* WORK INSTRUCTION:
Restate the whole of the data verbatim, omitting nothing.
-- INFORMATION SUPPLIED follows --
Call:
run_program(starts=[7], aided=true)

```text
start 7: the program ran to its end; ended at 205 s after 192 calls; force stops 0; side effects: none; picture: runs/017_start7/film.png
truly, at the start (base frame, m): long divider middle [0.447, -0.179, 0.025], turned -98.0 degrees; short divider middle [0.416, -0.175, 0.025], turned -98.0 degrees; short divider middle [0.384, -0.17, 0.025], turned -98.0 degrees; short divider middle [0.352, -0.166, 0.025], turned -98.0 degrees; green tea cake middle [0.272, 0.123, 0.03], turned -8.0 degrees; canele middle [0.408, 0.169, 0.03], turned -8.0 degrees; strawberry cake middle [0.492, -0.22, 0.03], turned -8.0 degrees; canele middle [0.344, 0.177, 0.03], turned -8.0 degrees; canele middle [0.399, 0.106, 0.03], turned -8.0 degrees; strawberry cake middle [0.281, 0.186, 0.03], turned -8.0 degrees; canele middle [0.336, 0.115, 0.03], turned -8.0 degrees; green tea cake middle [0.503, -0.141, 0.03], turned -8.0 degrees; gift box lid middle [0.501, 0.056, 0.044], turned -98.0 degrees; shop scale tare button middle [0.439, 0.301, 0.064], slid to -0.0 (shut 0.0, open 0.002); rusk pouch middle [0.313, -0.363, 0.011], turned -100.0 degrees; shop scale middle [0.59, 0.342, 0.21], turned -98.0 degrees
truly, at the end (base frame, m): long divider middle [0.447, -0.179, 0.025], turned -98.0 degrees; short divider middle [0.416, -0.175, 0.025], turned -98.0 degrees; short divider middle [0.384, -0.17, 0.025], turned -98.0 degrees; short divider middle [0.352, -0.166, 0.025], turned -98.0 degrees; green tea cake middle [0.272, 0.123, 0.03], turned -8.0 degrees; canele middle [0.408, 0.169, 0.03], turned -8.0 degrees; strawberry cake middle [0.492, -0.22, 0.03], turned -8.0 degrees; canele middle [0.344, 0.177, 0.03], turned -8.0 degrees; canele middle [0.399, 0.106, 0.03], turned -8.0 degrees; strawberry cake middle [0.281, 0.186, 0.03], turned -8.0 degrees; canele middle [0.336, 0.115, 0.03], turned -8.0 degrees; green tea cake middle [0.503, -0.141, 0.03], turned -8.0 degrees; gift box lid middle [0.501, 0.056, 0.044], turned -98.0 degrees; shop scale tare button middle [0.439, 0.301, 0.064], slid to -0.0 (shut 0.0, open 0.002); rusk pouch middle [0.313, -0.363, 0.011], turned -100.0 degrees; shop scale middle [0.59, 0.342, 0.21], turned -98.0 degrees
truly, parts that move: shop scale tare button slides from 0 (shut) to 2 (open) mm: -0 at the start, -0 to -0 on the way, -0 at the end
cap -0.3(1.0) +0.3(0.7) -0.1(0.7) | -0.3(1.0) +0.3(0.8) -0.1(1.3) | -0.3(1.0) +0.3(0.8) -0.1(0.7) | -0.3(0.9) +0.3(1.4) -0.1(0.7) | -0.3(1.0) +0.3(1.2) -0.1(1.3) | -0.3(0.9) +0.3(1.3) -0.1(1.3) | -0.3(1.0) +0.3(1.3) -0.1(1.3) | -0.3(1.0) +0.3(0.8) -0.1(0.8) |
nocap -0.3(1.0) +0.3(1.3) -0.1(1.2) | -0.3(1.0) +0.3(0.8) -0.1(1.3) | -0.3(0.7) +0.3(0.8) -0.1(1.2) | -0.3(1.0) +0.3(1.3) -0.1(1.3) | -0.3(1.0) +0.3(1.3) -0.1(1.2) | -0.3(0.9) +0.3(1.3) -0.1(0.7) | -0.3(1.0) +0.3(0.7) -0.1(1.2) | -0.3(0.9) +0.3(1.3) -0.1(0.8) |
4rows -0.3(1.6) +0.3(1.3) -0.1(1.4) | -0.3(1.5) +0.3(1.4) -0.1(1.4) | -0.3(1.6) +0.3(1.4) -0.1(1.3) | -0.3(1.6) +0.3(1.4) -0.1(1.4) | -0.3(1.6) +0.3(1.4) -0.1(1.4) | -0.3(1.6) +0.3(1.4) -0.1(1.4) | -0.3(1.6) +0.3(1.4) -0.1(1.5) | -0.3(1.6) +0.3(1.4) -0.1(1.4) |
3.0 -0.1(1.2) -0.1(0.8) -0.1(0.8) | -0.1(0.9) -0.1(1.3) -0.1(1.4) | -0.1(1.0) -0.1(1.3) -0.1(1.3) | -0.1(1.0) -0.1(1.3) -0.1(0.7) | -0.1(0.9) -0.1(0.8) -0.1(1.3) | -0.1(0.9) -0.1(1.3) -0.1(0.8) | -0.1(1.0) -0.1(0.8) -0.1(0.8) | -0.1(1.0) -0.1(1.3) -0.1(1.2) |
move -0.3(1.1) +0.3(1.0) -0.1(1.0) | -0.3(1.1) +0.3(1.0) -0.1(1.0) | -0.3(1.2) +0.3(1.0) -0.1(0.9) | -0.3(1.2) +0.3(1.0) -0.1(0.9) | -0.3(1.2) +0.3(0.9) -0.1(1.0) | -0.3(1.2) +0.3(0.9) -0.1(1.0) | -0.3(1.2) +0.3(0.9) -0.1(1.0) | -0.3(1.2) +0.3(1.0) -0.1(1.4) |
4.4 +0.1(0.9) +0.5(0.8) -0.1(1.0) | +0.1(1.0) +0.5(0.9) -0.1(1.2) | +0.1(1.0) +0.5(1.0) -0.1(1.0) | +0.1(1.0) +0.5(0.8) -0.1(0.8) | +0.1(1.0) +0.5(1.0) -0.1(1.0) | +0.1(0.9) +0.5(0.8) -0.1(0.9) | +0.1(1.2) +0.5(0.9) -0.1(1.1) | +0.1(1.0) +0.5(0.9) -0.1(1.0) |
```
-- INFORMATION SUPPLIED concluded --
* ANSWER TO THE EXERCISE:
Call:
run_program(starts=[7], aided=true)

```text
start 7: the program ran to its end; ended at 205 s after 192 calls; force stops 0; side effects: none; picture: runs/017_start7/film.png
truly, at the start (base frame, m): long divider middle [0.447, -0.179, 0.025], turned -98.0 degrees; short divider middle [0.416, -0.175, 0.025], turned -98.0 degrees; short divider middle [0.384, -0.17, 0.025], turned -98.0 degrees; short divider middle [0.352, -0.166, 0.025], turned -98.0 degrees; green tea cake middle [0.272, 0.123, 0.03], turned -8.0 degrees; canele middle [0.408, 0.169, 0.03], turned -8.0 degrees; strawberry cake middle [0.492, -0.22, 0.03], turned -8.0 degrees; canele middle [0.344, 0.177, 0.03], turned -8.0 degrees; canele middle [0.399, 0.106, 0.03], turned -8.0 degrees; strawberry cake middle [0.281, 0.186, 0.03], turned -8.0 degrees; canele middle [0.336, 0.115, 0.03], turned -8.0 degrees; green tea cake middle [0.503, -0.141, 0.03], turned -8.0 degrees; gift box lid middle [0.501, 0.056, 0.044], turned -98.0 degrees; shop scale tare button middle [0.439, 0.301, 0.064], slid to -0.0 (shut 0.0, open 0.002); rusk pouch middle [0.313, -0.363, 0.011], turned -100.0 degrees; shop scale middle [0.59, 0.342, 0.21], turned -98.0 degrees
truly, at the end (base frame, m): long divider middle [0.447, -0.179, 0.025], turned -98.0 degrees; short divider middle [0.416, -0.175, 0.025], turned -98.0 degrees; short divider middle [0.384, -0.17, 0.025], turned -98.0 degrees; short divider middle [0.352, -0.166, 0.025], turned -98.0 degrees; green tea cake middle [0.272, 0.123, 0.03], turned -8.0 degrees; canele middle [0.408, 0.169, 0.03], turned -8.0 degrees; strawberry cake middle [0.492, -0.22, 0.03], turned -8.0 degrees; canele middle [0.344, 0.177, 0.03], turned -8.0 degrees; canele middle [0.399, 0.106, 0.03], turned -8.0 degrees; strawberry cake middle [0.281, 0.186, 0.03], turned -8.0 degrees; canele middle [0.336, 0.115, 0.03], turned -8.0 degrees; green tea cake middle [0.503, -0.141, 0.03], turned -8.0 degrees; gift box lid middle [0.501, 0.056, 0.044], turned -98.0 degrees; shop scale tare button middle [0.439, 0.301, 0.064], slid to -0.0 (shut 0.0, open 0.002); rusk pouch middle [0.313, -0.363, 0.011], turned -100.0 degrees; shop scale middle [0.59, 0.342, 0.21], turned -98.0 degrees
truly, parts that move: shop scale tare button slides from 0 (shut) to 2 (open) mm: -0 at the start, -0 to -0 on the way, -0 at the end
cap -0.3(1.0) +0.3(0.7) -0.1(0.7) | -0.3(1.0) +0.3(0.8) -0.1(1.3) | -0.3(1.0) +0.3(0.8) -0.1(0.7) | -0.3(0.9) +0.3(1.4) -0.1(0.7) | -0.3(1.0) +0.3(1.2) -0.1(1.3) | -0.3(0.9) +0.3(1.3) -0.1(1.3) | -0.3(1.0) +0.3(1.3) -0.1(1.3) | -0.3(1.0) +0.3(0.8) -0.1(0.8) |
nocap -0.3(1.0) +0.3(1.3) -0.1(1.2) | -0.3(1.0) +0.3(0.8) -0.1(1.3) | -0.3(0.7) +0.3(0.8) -0.1(1.2) | -0.3(1.0) +0.3(1.3) -0.1(1.3) | -0.3(1.0) +0.3(1.3) -0.1(1.2) | -0.3(0.9) +0.3(1.3) -0.1(0.7) | -0.3(1.0) +0.3(0.7) -0.1(1.2) | -0.3(0.9) +0.3(1.3) -0.1(0.8) |
4rows -0.3(1.6) +0.3(1.3) -0.1(1.4) | -0.3(1.5) +0.3(1.4) -0.1(1.4) | -0.3(1.6) +0.3(1.4) -0.1(1.3) | -0.3(1.6) +0.3(1.4) -0.1(1.4) | -0.3(1.6) +0.3(1.4) -0.1(1.4) | -0.3(1.6) +0.3(1.4) -0.1(1.4) | -0.3(1.6) +0.3(1.4) -0.1(1.5) | -0.3(1.6) +0.3(1.4) -0.1(1.4) |
3.0 -0.1(1.2) -0.1(0.8) -0.1(0.8) | -0.1(0.9) -0.1(1.3) -0.1(1.4) | -0.1(1.0) -0.1(1.3) -0.1(1.3) | -0.1(1.0) -0.1(1.3) -0.1(0.7) | -0.1(0.9) -0.1(0.8) -0.1(1.3) | -0.1(0.9) -0.1(1.3) -0.1(0.8) | -0.1(1.0) -0.1(0.8) -0.1(0.8) | -0.1(1.0) -0.1(1.3) -0.1(1.2) |
move -0.3(1.1) +0.3(1.0) -0.1(1.0) | -0.3(1.1) +0.3(1.0) -0.1(1.0) | -0.3(1.2) +0.3(1.0) -0.1(0.9) | -0.3(1.2) +0.3(1.0) -0.1(0.9) | -0.3(1.2) +0.3(0.9) -0.1(1.0) | -0.3(1.2) +0.3(0.9) -0.1(1.0) | -0.3(1.2) +0.3(0.9) -0.1(1.0) | -0.3(1.2) +0.3(1.0) -0.1(1.4) |
4.4 +0.1(0.9) +0.5(0.8) -0.1(1.0) | +0.1(1.0) +0.5(0.9) -0.1(1.2) | +0.1(1.0) +0.5(1.0) -0.1(1.0) | +0.1(1.0) +0.5(0.8) -0.1(0.8) | +0.1(1.0) +0.5(1.0) -0.1(1.0) | +0.1(0.9) +0.5(0.8) -0.1(0.9) | +0.1(1.2) +0.5(0.9) -0.1(1.1) | +0.1(1.0) +0.5(0.9) -0.1(1.0) |
```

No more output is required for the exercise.